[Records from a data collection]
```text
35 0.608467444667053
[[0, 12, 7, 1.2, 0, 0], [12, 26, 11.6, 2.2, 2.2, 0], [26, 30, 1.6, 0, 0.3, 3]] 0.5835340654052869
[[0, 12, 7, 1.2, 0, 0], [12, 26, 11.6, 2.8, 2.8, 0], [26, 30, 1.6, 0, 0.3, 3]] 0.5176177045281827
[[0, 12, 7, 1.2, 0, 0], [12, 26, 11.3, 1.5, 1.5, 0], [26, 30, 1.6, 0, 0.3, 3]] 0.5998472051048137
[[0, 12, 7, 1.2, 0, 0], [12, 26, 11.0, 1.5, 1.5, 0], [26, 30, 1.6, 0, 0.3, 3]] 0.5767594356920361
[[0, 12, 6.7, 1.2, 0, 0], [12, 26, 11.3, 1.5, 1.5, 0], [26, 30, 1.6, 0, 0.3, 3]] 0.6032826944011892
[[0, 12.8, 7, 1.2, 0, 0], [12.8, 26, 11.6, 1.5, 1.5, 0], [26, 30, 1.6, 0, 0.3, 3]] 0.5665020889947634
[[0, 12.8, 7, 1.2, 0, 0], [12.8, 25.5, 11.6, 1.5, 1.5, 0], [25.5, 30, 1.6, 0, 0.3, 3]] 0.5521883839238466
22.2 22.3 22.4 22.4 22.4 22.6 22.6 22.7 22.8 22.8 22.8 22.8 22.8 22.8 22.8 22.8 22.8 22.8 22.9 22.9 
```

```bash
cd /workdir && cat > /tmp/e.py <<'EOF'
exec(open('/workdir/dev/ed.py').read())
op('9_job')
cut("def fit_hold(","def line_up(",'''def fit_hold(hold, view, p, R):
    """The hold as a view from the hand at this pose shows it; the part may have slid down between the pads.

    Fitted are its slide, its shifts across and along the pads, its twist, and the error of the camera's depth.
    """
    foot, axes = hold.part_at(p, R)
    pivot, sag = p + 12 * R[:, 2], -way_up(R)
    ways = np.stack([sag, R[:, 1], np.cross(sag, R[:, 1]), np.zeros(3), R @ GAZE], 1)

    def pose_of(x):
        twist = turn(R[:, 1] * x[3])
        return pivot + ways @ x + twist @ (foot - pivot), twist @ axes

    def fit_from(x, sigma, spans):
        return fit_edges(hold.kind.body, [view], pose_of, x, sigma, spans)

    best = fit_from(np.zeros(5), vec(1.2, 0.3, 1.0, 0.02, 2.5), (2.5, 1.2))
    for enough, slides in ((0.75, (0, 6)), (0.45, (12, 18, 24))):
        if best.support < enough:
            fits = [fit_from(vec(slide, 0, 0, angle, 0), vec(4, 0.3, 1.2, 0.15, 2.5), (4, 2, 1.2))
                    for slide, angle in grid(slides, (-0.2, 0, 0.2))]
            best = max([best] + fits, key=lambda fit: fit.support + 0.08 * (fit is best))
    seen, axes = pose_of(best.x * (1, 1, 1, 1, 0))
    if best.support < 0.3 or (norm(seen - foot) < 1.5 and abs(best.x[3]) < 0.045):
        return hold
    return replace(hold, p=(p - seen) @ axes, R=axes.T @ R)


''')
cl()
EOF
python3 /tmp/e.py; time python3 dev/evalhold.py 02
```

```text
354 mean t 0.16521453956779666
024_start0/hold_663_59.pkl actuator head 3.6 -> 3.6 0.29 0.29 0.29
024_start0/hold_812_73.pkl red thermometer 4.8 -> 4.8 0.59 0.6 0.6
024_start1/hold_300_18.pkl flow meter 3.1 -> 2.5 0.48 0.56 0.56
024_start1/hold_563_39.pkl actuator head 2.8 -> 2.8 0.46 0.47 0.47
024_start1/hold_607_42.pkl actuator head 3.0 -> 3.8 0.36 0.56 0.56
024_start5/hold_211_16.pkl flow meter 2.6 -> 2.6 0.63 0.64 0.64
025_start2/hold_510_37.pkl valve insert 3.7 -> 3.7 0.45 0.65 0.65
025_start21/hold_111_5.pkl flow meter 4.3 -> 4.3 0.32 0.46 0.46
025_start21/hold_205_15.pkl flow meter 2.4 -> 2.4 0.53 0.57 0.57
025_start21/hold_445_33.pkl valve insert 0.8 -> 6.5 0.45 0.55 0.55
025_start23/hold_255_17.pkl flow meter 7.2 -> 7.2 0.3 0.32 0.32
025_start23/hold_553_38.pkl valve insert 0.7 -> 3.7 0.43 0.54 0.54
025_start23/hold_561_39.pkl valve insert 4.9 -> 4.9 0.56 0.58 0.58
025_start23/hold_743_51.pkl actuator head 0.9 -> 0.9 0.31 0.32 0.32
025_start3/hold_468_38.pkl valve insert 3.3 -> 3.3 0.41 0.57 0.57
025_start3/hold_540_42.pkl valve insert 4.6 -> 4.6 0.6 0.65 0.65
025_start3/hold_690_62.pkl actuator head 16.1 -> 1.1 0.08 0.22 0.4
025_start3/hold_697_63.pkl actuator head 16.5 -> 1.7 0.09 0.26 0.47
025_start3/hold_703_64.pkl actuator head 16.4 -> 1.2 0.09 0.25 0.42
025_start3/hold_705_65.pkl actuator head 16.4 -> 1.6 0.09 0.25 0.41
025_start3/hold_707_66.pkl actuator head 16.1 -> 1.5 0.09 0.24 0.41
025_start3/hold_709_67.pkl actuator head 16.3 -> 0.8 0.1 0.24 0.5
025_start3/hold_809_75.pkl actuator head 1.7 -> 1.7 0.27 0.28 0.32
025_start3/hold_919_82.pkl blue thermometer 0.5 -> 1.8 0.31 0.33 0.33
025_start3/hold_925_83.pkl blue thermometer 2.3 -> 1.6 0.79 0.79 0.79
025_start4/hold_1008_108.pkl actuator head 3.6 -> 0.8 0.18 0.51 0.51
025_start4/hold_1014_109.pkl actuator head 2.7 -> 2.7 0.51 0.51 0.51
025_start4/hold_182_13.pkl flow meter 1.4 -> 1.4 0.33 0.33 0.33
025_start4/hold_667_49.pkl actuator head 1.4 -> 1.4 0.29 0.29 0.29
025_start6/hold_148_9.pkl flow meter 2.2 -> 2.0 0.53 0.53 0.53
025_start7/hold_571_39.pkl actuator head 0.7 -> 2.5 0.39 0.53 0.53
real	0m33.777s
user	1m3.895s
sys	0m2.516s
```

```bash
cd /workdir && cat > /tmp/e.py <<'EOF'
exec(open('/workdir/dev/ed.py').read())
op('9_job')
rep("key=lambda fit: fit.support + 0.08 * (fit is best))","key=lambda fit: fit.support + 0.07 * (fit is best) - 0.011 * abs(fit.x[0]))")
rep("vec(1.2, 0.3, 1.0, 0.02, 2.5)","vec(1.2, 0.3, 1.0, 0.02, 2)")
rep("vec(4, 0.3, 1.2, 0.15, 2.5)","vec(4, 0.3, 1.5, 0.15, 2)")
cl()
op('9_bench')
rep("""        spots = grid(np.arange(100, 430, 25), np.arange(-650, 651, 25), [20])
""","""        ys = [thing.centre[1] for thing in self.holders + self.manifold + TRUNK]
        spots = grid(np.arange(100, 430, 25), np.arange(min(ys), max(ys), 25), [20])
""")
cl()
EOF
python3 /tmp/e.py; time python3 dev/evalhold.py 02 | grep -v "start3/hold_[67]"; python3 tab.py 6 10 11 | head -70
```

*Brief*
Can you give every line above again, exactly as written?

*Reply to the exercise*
```text
35 0.608467444667053
[[0, 12, 7, 1.2, 0, 0], [12, 26, 11.6, 2.2, 2.2, 0], [26, 30, 1.6, 0, 0.3, 3]] 0.5835340654052869
[[0, 12, 7, 1.2, 0, 0], [12, 26, 11.6, 2.8, 2.8, 0], [26, 30, 1.6, 0, 0.3, 3]] 0.5176177045281827
[[0, 12, 7, 1.2, 0, 0], [12, 26, 11.3, 1.5, 1.5, 0], [26, 30, 1.6, 0, 0.3, 3]] 0.5998472051048137
[[0, 12, 7, 1.2, 0, 0], [12, 26, 11.0, 1.5, 1.5, 0], [26, 30, 1.6, 0, 0.3, 3]] 0.5767594356920361
[[0, 12, 6.7, 1.2, 0, 0], [12, 26, 11.3, 1.5, 1.5, 0], [26, 30, 1.6, 0, 0.3, 3]] 0.6032826944011892
[[0, 12.8, 7, 1.2, 0, 0], [12.8, 26, 11.6, 1.5, 1.5, 0], [26, 30, 1.6, 0, 0.3, 3]] 0.5665020889947634
[[0, 12.8, 7, 1.2, 0, 0], [12.8, 25.5, 11.6, 1.5, 1.5, 0], [25.5, 30, 1.6, 0, 0.3, 3]] 0.5521883839238466
22.2 22.3 22.4 22.4 22.4 22.6 22.6 22.7 22.8 22.8 22.8 22.8 22.8 22.8 22.8 22.8 22.8 22.8 22.9 22.9 
```

```bash
cd /workdir && cat > /tmp/e.py <<'EOF'
exec(open('/workdir/dev/ed.py').read())
op('9_job')
cut("def fit_hold(","def line_up(",'''def fit_hold(hold, view, p, R):
    """The hold as a view from the hand at this pose shows it; the part may have slid down between the pads.

    Fitted are its slide, its shifts across and along the pads, its twist, and the error of the camera's depth.
    """
    foot, axes = hold.part_at(p, R)
    pivot, sag = p + 12 * R[:, 2], -way_up(R)
    ways = np.stack([sag, R[:, 1], np.cross(sag, R[:, 1]), np.zeros(3), R @ GAZE], 1)

    def pose_of(x):
        twist = turn(R[:, 1] * x[3])
        return pivot + ways @ x + twist @ (foot - pivot), twist @ axes

    def fit_from(x, sigma, spans):
        return fit_edges(hold.kind.body, [view], pose_of, x, sigma, spans)

    best = fit_from(np.zeros(5), vec(1.2, 0.3, 1.0, 0.02, 2.5), (2.5, 1.2))
    for enough, slides in ((0.75, (0, 6)), (0.45, (12, 18, 24))):
        if best.support < enough:
            fits = [fit_from(vec(slide, 0, 0, angle, 0), vec(4, 0.3, 1.2, 0.15, 2.5), (4, 2, 1.2))
                    for slide, angle in grid(slides, (-0.2, 0, 0.2))]
            best = max([best] + fits, key=lambda fit: fit.support + 0.08 * (fit is best))
    seen, axes = pose_of(best.x * (1, 1, 1, 1, 0))
    if best.support < 0.3 or (norm(seen - foot) < 1.5 and abs(best.x[3]) < 0.045):
        return hold
    return replace(hold, p=(p - seen) @ axes, R=axes.T @ R)


''')
cl()
EOF
python3 /tmp/e.py; time python3 dev/evalhold.py 02
```

```text
354 mean t 0.16521453956779666
024_start0/hold_663_59.pkl actuator head 3.6 -> 3.6 0.29 0.29 0.29
024_start0/hold_812_73.pkl red thermometer 4.8 -> 4.8 0.59 0.6 0.6
024_start1/hold_300_18.pkl flow meter 3.1 -> 2.5 0.48 0.56 0.56
024_start1/hold_563_39.pkl actuator head 2.8 -> 2.8 0.46 0.47 0.47
024_start1/hold_607_42.pkl actuator head 3.0 -> 3.8 0.36 0.56 0.56
024_start5/hold_211_16.pkl flow meter 2.6 -> 2.6 0.63 0.64 0.64
025_start2/hold_510_37.pkl valve insert 3.7 -> 3.7 0.45 0.65 0.65
025_start21/hold_111_5.pkl flow meter 4.3 -> 4.3 0.32 0.46 0.46
025_start21/hold_205_15.pkl flow meter 2.4 -> 2.4 0.53 0.57 0.57
025_start21/hold_445_33.pkl valve insert 0.8 -> 6.5 0.45 0.55 0.55
025_start23/hold_255_17.pkl flow meter 7.2 -> 7.2 0.3 0.32 0.32
025_start23/hold_553_38.pkl valve insert 0.7 -> 3.7 0.43 0.54 0.54
025_start23/hold_561_39.pkl valve insert 4.9 -> 4.9 0.56 0.58 0.58
025_start23/hold_743_51.pkl actuator head 0.9 -> 0.9 0.31 0.32 0.32
025_start3/hold_468_38.pkl valve insert 3.3 -> 3.3 0.41 0.57 0.57
025_start3/hold_540_42.pkl valve insert 4.6 -> 4.6 0.6 0.65 0.65
025_start3/hold_690_62.pkl actuator head 16.1 -> 1.1 0.08 0.22 0.4
025_start3/hold_697_63.pkl actuator head 16.5 -> 1.7 0.09 0.26 0.47
025_start3/hold_703_64.pkl actuator head 16.4 -> 1.2 0.09 0.25 0.42
025_start3/hold_705_65.pkl actuator head 16.4 -> 1.6 0.09 0.25 0.41
025_start3/hold_707_66.pkl actuator head 16.1 -> 1.5 0.09 0.24 0.41
025_start3/hold_709_67.pkl actuator head 16.3 -> 0.8 0.1 0.24 0.5
025_start3/hold_809_75.pkl actuator head 1.7 -> 1.7 0.27 0.28 0.32
025_start3/hold_919_82.pkl blue thermometer 0.5 -> 1.8 0.31 0.33 0.33
025_start3/hold_925_83.pkl blue thermometer 2.3 -> 1.6 0.79 0.79 0.79
025_start4/hold_1008_108.pkl actuator head 3.6 -> 0.8 0.18 0.51 0.51
025_start4/hold_1014_109.pkl actuator head 2.7 -> 2.7 0.51 0.51 0.51
025_start4/hold_182_13.pkl flow meter 1.4 -> 1.4 0.33 0.33 0.33
025_start4/hold_667_49.pkl actuator head 1.4 -> 1.4 0.29 0.29 0.29
025_start6/hold_148_9.pkl flow meter 2.2 -> 2.0 0.53 0.53 0.53
025_start7/hold_571_39.pkl actuator head 0.7 -> 2.5 0.39 0.53 0.53
real	0m33.777s
user	1m3.895s
sys	0m2.516s
```

```bash
cd /workdir && cat > /tmp/e.py <<'EOF'
exec(open('/workdir/dev/ed.py').read())
op('9_job')
rep("key=lambda fit: fit.support + 0.08 * (fit is best))","key=lambda fit: fit.support + 0.07 * (fit is best) - 0.011 * abs(fit.x[0]))")
rep("vec(1.2, 0.3, 1.0, 0.02, 2.5)","vec(1.2, 0.3, 1.0, 0.02, 2)")
rep("vec(4, 0.3, 1.2, 0.15, 2.5)","vec(4, 0.3, 1.5, 0.15, 2)")
cl()
op('9_bench')
rep("""        spots = grid(np.arange(100, 430, 25), np.arange(-650, 651, 25), [20])
""","""        ys = [thing.centre[1] for thing in self.holders + self.manifold + TRUNK]
        spots = grid(np.arange(100, 430, 25), np.arange(min(ys), max(ys), 25), [20])
""")
cl()
EOF
python3 /tmp/e.py; time python3 dev/evalhold.py 02 | grep -v "start3/hold_[67]"; python3 tab.py 6 10 11 | head -70
```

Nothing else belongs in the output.